IR-2003-18, Feb. 19, 2003
WASHINGTON — In an update of an annual consumer alert, the Internal Revenue Service urged taxpayers to avoid falling victim to one of the “Dirty Dozen” tax scams. In the new 2003 ranking, several new scams have reached the top of the consumer watch list, including offshore banking and identity theft schemes.
“With the tax season in full swing, we’re seeing the traditional upswing in tax trickery,” said IRS Acting Commissioner Bob Wenzel. “Year after year, con artists across the nation try pulling a fast one on honest taxpayers with different types of miracle tax solutions. Don’t be fooled by the ‘Dirty Dozen’ and other misleading scams. There is no secret way to get out of paying taxes.”
The IRS and other federal agencies are aggressively pursuing and successfully prosecuting promoters of these schemes and many of their clients for fraud and tax evasion. These can result in imprisonment, fines and repayment of taxes owed with interest and penalties. Even innocent taxpayers involved in these schemes can face a staggering amount of back interest and penalties.

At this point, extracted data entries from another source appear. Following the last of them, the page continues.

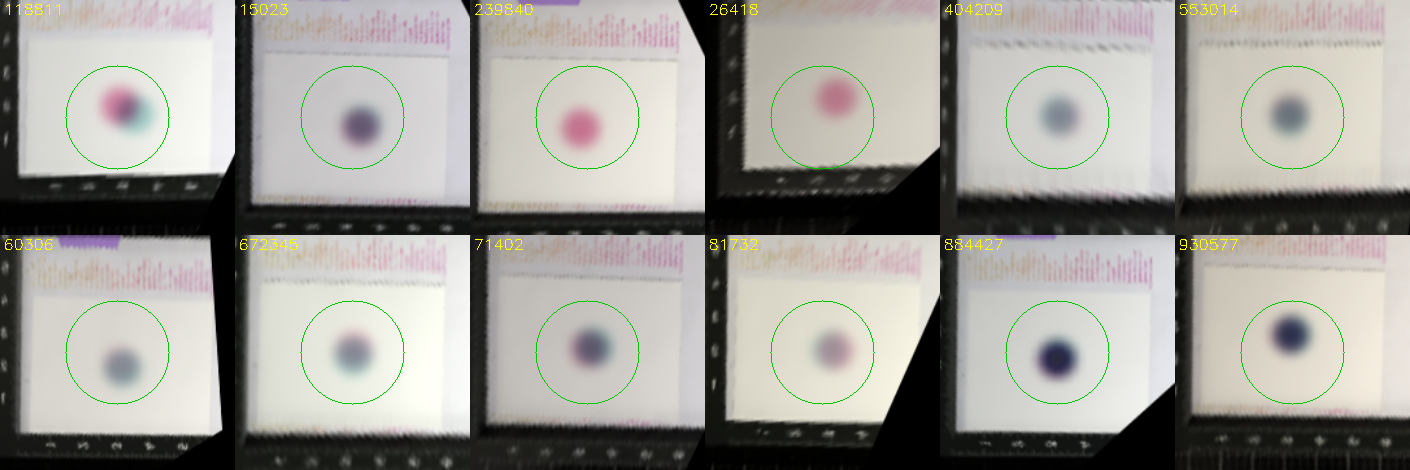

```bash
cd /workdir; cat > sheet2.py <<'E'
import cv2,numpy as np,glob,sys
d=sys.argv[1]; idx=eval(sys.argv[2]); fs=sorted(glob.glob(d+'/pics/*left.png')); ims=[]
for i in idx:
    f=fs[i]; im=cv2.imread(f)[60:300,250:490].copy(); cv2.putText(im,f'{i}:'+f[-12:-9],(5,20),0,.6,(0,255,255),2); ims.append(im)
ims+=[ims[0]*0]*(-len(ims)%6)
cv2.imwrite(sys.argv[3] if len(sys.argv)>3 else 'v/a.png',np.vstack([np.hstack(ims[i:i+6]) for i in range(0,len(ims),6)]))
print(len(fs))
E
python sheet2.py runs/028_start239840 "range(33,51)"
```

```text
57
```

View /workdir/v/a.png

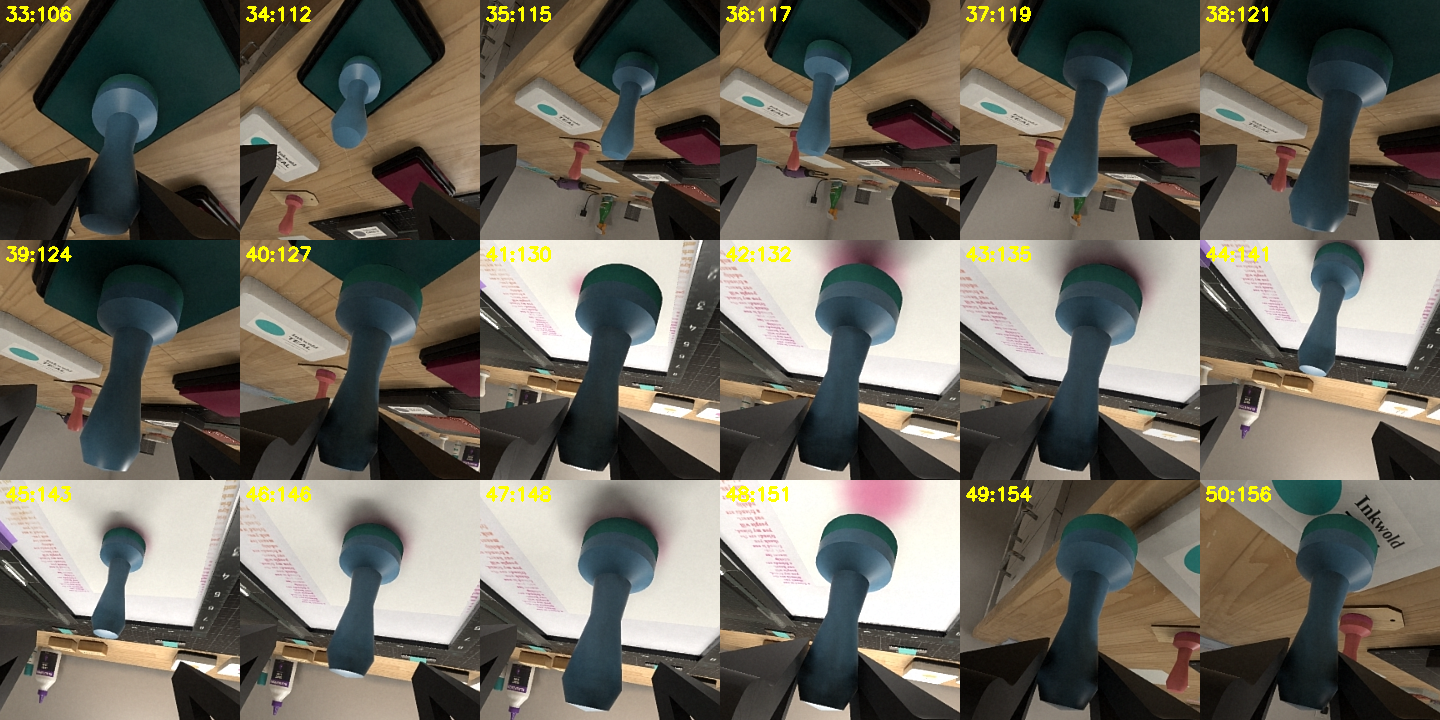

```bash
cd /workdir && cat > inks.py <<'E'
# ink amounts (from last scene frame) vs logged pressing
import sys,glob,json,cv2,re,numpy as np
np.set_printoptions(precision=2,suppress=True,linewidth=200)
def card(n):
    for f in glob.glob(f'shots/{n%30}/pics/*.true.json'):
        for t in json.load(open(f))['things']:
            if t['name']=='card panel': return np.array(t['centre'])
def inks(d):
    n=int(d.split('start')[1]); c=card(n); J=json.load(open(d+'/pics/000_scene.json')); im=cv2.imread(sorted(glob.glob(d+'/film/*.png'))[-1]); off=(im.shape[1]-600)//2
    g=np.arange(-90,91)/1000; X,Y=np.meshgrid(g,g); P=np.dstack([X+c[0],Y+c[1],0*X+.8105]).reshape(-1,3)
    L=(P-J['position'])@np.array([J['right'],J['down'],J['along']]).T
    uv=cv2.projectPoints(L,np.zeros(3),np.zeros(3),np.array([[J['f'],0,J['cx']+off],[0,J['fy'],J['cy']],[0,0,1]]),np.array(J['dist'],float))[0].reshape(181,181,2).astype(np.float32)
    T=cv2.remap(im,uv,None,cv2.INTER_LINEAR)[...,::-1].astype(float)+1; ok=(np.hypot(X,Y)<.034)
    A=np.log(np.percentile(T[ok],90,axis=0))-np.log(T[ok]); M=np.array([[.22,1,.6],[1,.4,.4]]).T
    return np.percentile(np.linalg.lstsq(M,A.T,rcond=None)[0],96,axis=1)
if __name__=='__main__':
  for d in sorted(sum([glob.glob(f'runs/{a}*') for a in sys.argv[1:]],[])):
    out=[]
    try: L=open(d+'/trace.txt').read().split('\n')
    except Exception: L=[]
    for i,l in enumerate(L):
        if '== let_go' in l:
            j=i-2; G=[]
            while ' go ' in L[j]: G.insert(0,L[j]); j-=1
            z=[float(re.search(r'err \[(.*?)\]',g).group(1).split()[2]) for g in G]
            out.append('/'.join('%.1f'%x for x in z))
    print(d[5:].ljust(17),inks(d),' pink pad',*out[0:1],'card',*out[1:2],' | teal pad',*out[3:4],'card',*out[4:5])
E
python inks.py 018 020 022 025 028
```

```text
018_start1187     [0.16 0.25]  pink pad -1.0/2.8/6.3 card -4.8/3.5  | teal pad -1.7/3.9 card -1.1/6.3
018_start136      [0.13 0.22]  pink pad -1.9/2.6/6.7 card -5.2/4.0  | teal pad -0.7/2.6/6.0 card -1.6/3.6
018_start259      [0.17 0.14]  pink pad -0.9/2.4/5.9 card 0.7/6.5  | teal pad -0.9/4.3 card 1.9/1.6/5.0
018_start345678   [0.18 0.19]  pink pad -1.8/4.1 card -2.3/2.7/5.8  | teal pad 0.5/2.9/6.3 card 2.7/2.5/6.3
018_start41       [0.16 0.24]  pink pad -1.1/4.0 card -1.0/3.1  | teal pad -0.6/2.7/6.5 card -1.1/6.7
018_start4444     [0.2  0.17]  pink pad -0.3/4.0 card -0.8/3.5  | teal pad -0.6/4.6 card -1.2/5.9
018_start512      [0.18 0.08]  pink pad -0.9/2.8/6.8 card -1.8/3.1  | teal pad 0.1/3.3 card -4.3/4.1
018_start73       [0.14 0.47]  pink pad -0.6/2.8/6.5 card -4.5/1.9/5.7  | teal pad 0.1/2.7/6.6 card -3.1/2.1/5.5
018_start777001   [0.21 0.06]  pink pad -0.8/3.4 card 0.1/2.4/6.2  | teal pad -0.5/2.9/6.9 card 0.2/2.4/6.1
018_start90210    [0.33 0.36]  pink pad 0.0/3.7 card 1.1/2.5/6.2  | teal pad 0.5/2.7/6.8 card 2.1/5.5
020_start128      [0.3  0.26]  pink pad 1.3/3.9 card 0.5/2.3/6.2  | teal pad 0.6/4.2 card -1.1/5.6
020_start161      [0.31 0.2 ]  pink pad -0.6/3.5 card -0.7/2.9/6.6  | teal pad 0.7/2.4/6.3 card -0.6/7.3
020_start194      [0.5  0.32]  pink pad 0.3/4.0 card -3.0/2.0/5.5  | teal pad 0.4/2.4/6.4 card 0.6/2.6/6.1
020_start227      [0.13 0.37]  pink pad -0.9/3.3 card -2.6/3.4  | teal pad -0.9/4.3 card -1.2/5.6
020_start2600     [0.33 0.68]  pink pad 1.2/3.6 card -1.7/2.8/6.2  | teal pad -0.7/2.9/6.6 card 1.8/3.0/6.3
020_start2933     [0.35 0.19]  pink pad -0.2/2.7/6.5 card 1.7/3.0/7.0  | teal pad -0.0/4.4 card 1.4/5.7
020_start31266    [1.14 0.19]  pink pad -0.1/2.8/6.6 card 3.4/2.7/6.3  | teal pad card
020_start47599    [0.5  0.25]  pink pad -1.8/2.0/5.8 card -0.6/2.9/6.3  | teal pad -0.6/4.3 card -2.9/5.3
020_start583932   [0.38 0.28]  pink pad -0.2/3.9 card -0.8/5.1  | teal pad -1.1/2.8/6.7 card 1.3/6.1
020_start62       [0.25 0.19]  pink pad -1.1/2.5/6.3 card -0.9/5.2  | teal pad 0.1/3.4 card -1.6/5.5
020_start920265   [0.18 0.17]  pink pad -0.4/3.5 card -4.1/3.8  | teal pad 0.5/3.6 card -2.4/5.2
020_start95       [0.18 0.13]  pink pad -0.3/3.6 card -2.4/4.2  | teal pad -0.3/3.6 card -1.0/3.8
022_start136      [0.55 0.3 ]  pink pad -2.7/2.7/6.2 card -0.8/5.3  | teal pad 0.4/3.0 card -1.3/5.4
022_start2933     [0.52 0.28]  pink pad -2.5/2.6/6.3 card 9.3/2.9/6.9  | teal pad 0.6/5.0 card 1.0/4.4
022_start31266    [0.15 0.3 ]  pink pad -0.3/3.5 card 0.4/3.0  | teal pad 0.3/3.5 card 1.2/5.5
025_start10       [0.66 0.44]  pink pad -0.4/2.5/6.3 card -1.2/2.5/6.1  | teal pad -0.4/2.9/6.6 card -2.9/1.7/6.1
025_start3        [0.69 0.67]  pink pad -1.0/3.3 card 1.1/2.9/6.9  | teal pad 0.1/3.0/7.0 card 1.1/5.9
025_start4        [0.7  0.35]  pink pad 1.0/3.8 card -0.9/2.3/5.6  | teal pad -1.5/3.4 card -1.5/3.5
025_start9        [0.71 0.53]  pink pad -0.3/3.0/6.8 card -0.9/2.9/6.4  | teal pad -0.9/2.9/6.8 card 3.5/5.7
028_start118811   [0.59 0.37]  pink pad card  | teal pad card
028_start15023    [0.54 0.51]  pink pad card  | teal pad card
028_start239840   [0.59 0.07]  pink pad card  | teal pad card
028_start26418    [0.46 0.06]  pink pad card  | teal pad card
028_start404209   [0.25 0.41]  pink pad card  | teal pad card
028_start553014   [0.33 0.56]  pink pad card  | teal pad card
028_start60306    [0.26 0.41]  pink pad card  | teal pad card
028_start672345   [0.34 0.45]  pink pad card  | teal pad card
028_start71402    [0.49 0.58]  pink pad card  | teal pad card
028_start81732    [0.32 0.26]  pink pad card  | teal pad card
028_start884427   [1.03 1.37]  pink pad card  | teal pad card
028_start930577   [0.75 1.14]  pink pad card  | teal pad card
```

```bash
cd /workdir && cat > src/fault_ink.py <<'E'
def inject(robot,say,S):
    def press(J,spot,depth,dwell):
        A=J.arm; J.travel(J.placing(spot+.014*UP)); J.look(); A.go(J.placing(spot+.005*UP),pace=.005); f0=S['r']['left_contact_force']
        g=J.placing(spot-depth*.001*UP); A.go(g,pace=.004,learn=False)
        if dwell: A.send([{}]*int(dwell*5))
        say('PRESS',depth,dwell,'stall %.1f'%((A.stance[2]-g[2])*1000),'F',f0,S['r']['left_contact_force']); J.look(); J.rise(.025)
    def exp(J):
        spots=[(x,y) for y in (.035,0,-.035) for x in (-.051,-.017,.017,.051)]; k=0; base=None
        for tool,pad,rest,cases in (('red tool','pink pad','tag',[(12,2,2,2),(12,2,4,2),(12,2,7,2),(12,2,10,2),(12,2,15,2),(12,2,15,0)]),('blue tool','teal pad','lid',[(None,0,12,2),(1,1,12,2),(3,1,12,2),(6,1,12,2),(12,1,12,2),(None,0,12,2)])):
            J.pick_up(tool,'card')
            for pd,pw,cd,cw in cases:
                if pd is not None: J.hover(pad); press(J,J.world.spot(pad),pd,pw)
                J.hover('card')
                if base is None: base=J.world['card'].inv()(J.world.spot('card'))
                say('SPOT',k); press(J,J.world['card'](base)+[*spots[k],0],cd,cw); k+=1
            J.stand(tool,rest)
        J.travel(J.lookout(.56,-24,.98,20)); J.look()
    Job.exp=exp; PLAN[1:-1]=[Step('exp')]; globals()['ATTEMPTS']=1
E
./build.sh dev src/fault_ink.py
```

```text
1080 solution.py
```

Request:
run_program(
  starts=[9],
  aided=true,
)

Taxpayers who suspect tax fraud can report it to the IRS at 1-800-829-0433.
The IRS urges people to avoid these common schemes:
- Offshore Transactions. Some people use offshore transactions to avoid paying United States income tax. Use of an offshore credit card, trust or other arrangement to hide or underreport income or to claim false deductions on a federal tax return is illegal.
Through April 15, the IRS is offering people with improper offshore financial arrangements a chance to make things right. Eligible taxpayers who step forward will not face civil fraud and information return penalties. A taxpayer involved in these schemes who does not come forward now, however, will be subject to payment of taxes, interest, penalties and potential criminal prosecution.
People interested in participating in the program, called the Offshore Voluntary Compliance Initiative, can contact the IRS by calling 215-516-3537 (not toll-free).
- Identity Theft. Identity thieves use someone’s personal data to steal his or her financial accounts, run up charges on the victim’s existing credit cards, apply for new loans, credit cards, services or benefits in the victim’s name and even file fraudulent tax returns.
The IRS is aware of at least two recent identity theft scams involving taxes or the IRS. In one, tax preparers allegedly used information, such as Social Security numbers and financial information, from their clients’ tax returns to commit identity theft. In another, fraudsters sent bank customers fictitious bank correspondence and IRS forms in an attempt to trick them into disclosing their personal and banking data.
For taxpayers, it pays to be choosy about disclosing personal and financial information. And the IRS encourages taxpayers to carefully select a reputable tax professional.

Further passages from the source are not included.